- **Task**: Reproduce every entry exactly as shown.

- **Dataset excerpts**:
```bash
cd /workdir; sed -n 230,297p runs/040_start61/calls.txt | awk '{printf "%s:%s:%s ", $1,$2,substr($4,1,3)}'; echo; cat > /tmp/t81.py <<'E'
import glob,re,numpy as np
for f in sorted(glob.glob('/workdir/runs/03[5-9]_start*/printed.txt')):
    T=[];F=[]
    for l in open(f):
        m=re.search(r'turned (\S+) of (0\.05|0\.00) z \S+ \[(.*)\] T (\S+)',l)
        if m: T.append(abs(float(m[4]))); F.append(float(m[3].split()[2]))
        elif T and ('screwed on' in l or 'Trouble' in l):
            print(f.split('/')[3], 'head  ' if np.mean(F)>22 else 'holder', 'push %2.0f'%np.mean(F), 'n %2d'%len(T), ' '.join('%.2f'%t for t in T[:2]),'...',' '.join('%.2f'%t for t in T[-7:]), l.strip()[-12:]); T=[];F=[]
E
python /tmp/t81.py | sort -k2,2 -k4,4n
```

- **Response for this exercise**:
```bash
cd /workdir; sed -n 230,297p runs/040_start61/calls.txt | awk '{printf "%s:%s:%s ", $1,$2,substr($4,1,3)}'; echo; cat > /tmp/t81.py <<'E'
import glob,re,numpy as np
for f in sorted(glob.glob('/workdir/runs/03[5-9]_start*/printed.txt')):
    T=[];F=[]
    for l in open(f):
        m=re.search(r'turned (\S+) of (0\.05|0\.00) z \S+ \[(.*)\] T (\S+)',l)
        if m: T.append(abs(float(m[4]))); F.append(float(m[3].split()[2]))
        elif T and ('screwed on' in l or 'Trouble' in l):
            print(f.split('/')[3], 'head  ' if np.mean(F)>22 else 'holder', 'push %2.0f'%np.mean(F), 'n %2d'%len(T), ' '.join('%.2f'%t for t in T[:2]),'...',' '.join('%.2f'%t for t in T[-7:]), l.strip()[-12:]); T=[];F=[]
E
python /tmp/t81.py | sort -k2,2 -k4,4n
```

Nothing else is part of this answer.